The lunchtime surreal

Today I found myself in a client office of a run down west midlands town near Birmingham.  As the pangs of lunchtime hunger take hold I take to the High Street. My rationale? It won’t be as bad as all that.

It is.

A worker in the office asked what time I was staying until? Before I answer he says “get out before four o’clock.” He doesn’t say why.

After perusing the delights of Wilkinson – 5 paintbrushes for £2 – I settle upon Wino’s café for lunch. (That’s one letter astray from it’s actual name, yet rather closer to reality.) The reason for this choice is that belief that local businesses should be supported, culinary gems are oft overlooked and you’re not really getting a flavour of a town by feeding in an identikit eatery.

On this occasion only the latter holds up to scrutiny.

Call me a snarky puppy if you like – although they are an amazing band – but I have just had the most depressing, soulless lunchtime experience. When Europeans, Americans et al complain about British food these days, I get all uppity and defend some of the amazing scoff we churn out (privileged as I am to have savoured it). However, if they’d have eaten here as their sample I’d be throwing myself under a bus in sympathy.

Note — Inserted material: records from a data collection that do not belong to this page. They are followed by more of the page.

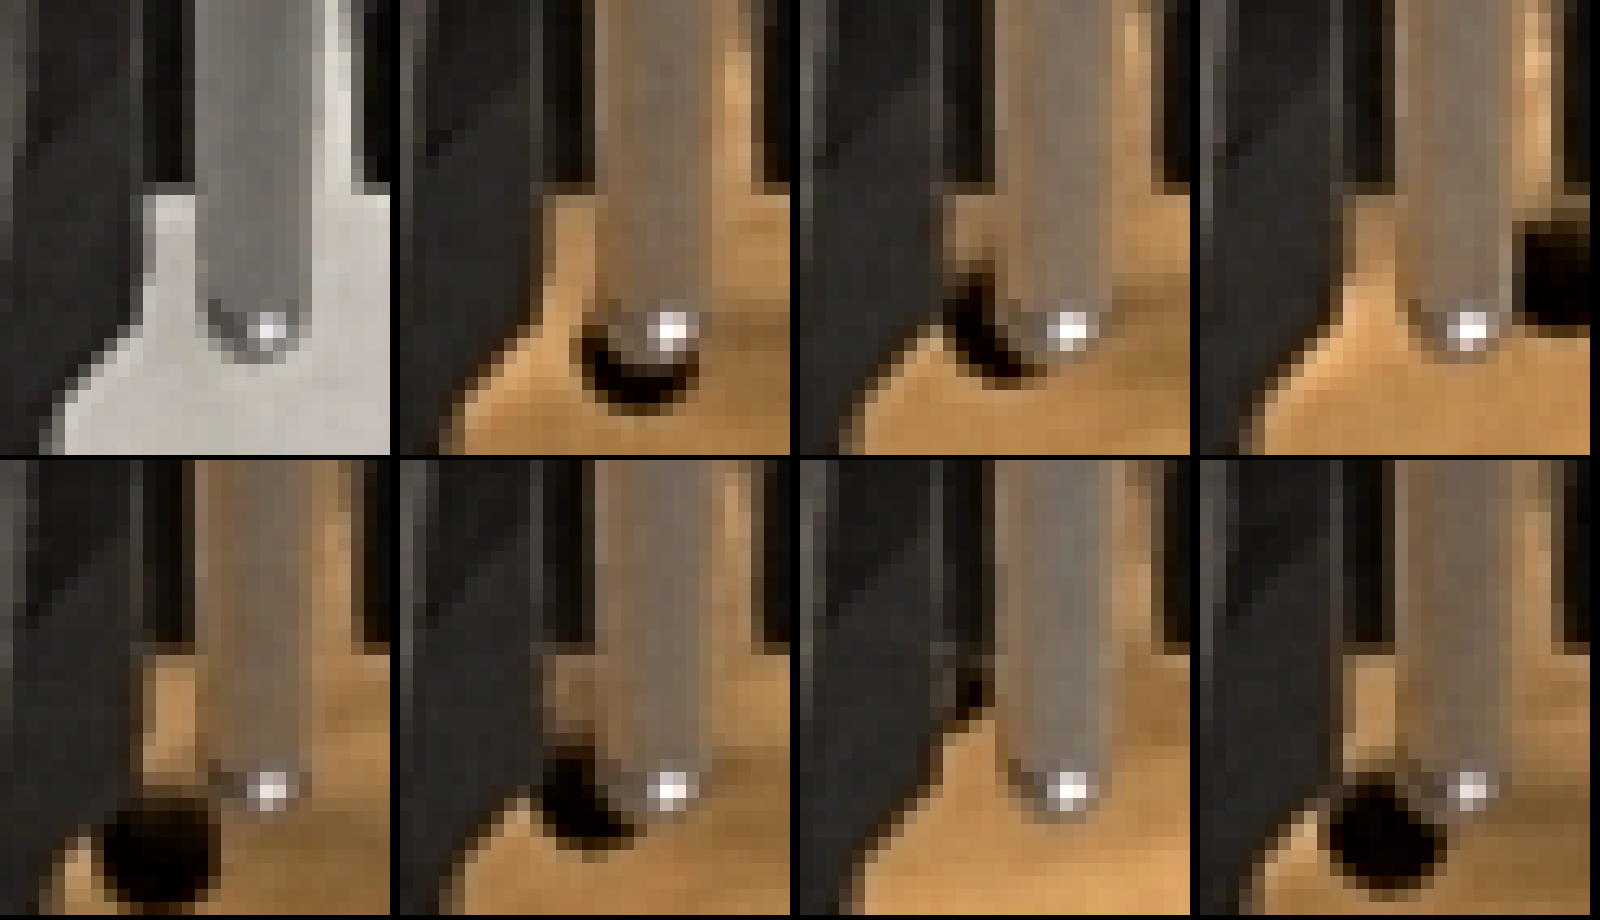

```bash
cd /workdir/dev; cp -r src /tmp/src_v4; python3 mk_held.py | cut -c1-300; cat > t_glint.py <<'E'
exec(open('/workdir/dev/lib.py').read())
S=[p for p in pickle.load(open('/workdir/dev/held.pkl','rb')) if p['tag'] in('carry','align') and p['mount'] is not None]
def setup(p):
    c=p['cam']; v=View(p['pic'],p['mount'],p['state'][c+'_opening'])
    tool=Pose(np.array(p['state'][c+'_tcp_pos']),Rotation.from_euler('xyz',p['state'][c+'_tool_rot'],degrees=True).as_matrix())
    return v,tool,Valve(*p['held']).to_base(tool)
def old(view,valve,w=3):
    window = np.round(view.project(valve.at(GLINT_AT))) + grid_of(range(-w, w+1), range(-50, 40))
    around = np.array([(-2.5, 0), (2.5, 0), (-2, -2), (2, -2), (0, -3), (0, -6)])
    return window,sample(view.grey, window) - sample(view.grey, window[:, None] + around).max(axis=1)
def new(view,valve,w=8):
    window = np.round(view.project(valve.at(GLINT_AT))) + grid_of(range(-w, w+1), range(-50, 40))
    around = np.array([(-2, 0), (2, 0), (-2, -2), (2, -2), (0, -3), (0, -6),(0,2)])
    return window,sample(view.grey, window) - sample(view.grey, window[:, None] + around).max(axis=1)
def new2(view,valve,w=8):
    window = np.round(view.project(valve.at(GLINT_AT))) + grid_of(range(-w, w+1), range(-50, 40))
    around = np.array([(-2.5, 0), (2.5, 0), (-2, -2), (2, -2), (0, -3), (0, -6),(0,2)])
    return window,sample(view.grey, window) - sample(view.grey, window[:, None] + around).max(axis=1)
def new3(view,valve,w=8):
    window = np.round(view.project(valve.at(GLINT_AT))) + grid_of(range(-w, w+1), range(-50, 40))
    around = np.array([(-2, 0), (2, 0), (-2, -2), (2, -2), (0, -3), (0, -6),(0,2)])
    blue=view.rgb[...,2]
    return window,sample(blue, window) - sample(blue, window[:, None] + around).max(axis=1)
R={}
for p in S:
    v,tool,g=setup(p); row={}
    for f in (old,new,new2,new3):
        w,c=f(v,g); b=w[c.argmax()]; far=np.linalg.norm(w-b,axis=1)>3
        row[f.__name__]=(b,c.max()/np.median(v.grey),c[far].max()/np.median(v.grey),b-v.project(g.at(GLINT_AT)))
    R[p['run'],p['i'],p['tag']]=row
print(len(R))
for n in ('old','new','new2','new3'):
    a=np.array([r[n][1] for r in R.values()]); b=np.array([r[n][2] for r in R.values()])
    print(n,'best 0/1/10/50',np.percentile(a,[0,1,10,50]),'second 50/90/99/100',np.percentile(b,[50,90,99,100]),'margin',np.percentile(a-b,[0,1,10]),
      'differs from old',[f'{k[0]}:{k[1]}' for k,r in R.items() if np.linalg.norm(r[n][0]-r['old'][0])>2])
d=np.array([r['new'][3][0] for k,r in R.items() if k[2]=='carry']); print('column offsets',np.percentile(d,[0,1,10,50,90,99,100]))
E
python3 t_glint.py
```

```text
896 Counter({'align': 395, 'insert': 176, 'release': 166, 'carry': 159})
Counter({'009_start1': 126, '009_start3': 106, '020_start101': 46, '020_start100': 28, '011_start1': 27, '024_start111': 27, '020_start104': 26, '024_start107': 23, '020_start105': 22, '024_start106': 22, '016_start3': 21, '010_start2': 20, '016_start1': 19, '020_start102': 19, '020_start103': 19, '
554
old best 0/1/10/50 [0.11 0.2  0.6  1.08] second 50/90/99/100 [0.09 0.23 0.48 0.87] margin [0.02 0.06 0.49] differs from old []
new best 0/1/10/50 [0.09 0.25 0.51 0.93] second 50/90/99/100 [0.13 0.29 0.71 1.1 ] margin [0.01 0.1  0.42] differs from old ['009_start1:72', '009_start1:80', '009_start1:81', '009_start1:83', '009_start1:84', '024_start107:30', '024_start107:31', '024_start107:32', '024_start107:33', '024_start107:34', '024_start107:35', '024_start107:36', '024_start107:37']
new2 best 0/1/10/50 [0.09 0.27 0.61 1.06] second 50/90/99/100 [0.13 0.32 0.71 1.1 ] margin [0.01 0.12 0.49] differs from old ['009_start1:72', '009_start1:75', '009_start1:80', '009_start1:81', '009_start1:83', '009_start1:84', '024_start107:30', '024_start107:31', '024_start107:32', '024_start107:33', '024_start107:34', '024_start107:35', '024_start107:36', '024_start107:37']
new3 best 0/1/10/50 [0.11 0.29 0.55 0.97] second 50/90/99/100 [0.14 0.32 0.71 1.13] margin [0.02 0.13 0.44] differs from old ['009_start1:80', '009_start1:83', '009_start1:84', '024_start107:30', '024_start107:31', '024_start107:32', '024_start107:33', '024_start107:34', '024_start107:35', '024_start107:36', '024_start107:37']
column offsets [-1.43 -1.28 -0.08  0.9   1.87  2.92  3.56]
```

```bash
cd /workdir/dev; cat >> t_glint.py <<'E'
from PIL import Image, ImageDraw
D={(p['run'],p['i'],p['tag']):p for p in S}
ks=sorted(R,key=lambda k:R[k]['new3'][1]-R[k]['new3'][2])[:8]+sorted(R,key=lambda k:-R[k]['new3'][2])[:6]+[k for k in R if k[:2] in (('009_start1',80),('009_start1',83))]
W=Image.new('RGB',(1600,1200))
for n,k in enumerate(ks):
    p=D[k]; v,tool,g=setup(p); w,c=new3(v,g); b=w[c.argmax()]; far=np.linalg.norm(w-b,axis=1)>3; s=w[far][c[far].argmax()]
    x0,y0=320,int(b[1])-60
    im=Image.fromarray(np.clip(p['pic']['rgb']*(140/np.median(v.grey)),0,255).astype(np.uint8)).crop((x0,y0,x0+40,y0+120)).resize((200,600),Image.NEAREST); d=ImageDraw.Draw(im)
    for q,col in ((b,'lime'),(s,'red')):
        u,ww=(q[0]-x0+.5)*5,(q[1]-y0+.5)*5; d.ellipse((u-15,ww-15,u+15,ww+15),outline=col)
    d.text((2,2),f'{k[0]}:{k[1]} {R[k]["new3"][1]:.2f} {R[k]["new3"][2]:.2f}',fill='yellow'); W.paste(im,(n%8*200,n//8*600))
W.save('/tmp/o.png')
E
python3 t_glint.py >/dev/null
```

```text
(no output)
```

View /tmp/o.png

Above the counter are those hi-vis starburst cards with legends including “Soup, Bread & Butter (Asst Varieties) £1.99” and “Tins of Pop 95p”. Behind the counter is a worker who, on first acquaintance, appears to have melted. Nope, just a lot of miles on the clock. On closer inspection I become alarmed that she was in the last throes of dying right in front of me. Surely not? Hidden cameras? A spoof? She’s not moving… Momentarily I become convinced it was a low budget science-fiction scene where those around me are trapped in some evil slo-mo hell. A panicky glance out to the street proved that time, at least outside this weird new dimension, is passing normally.

She breathes again.

Phew.

The glacial movement, then tortured process of mishearing, re-asking, eventually taking an order and writing it down. The asking for the money then crawling to the till then coming back with the change then going back to the till then taking the written order and asking if there was “pie” “yes chicken” “is that awlroight?” Yes it is” then handing over the order slip.

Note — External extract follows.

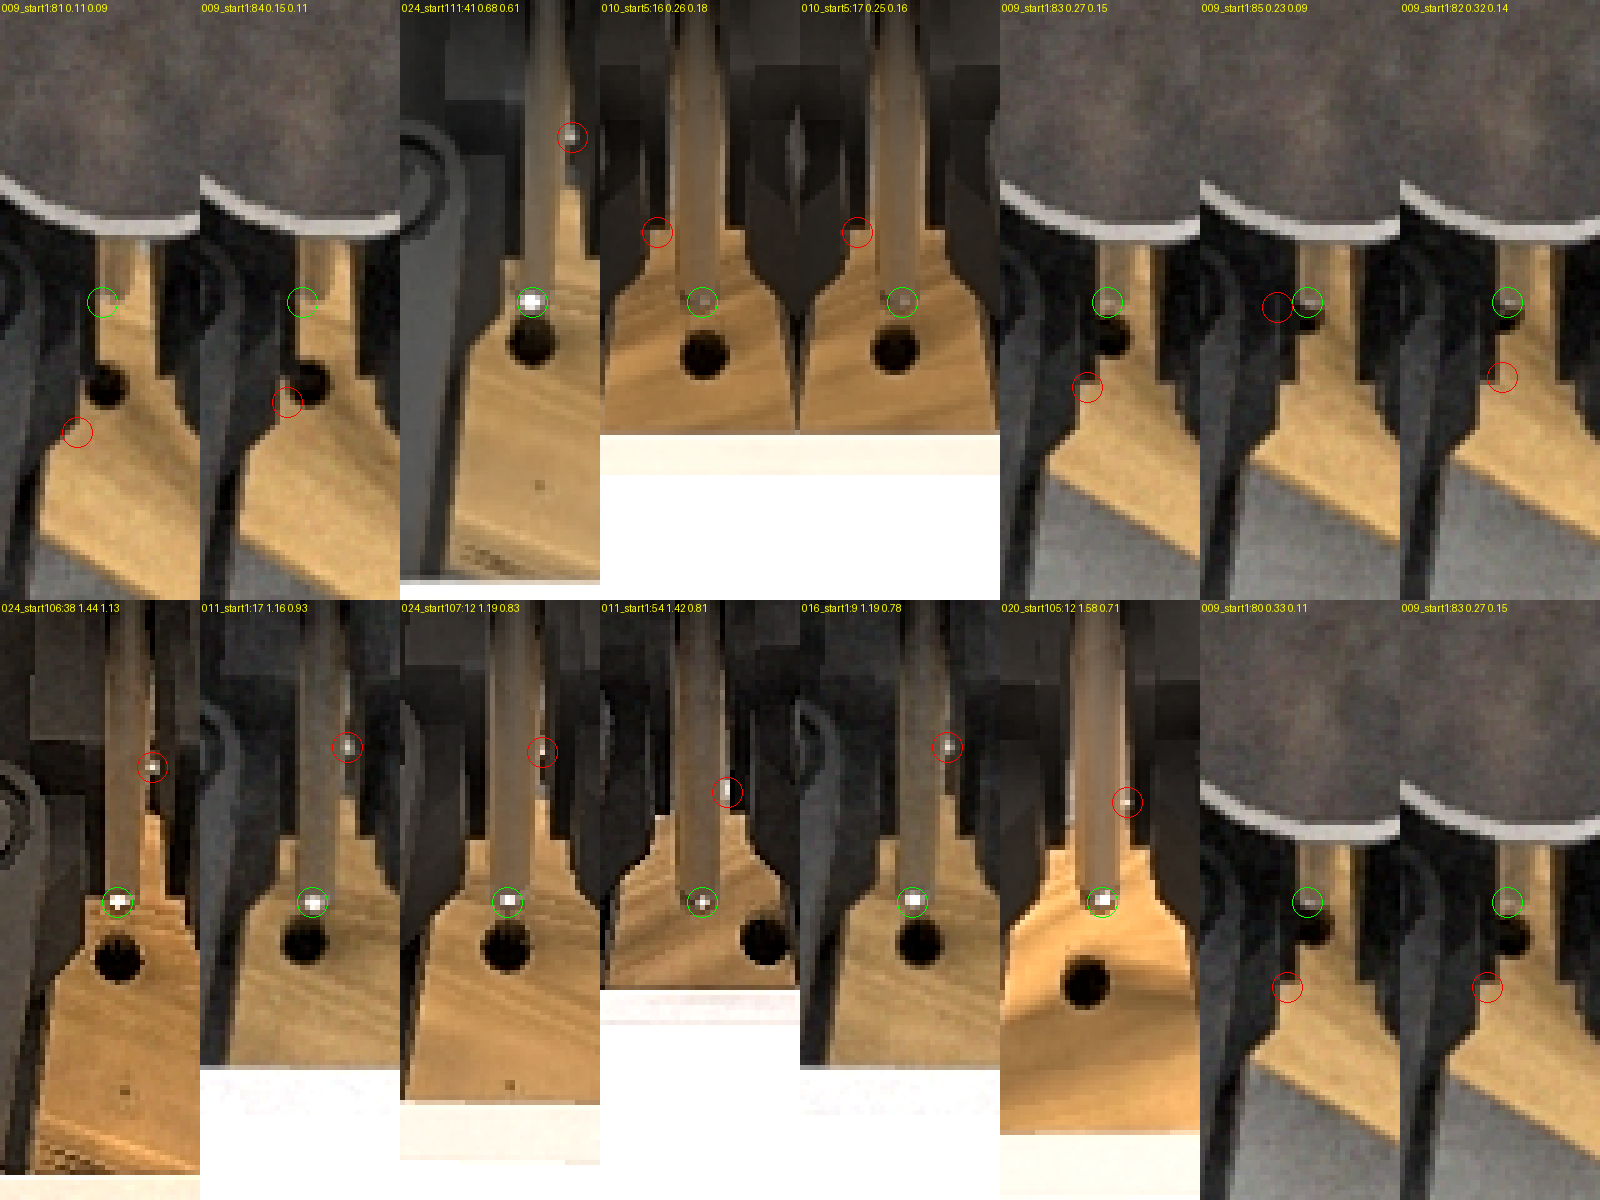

It was all I could do not to SCREAM.

“Noooooooooooooooooooooooooooooooooooooooooooo.”

In time, I am left standing with my scrap of paper with the number 10 on it. I didn’t ask for a till receipt: now I can’t face it.

I select the least sticky table and sit. I blend in by carefully arranging my Wilko bounty in a display of visible camouflage and drool quietly with my mouth half open staring into space. I survey fellow diners. A startling collection of teen Mums and trolley dragging blue-rinsers. The radio plays a mix of bland pop and grating static. My head throbs.

Time passes. I am a little closer to death.

Then a member of staff of indeterminate gender/age yet considerable girth – replete with a bemusing food-preparers hairnet – arrives with an oval plate groaning with pie, chips and gravy. With effort I straighten the tines of my cheap fork. I dig in to the steaming repast and am rewarded with the most rapid case of indigestion in the developed world. I expect I have gone a funny colour. I consider a “tin of pop” and then realise I’d be dead by the time she got to the fridge and back.

I ride it out. Time passes. Nobody notices. I slowly eat some more.

I get up, collect my Wilko bags and leave, never to return.

We are very lucky in this country in so many ways. In addition, I consider myself lucky I don’t live here.

Epilogue: The cafe is for sale for £37k. 
Don't buy it. 
No, wait: do. Then immediately shut it down.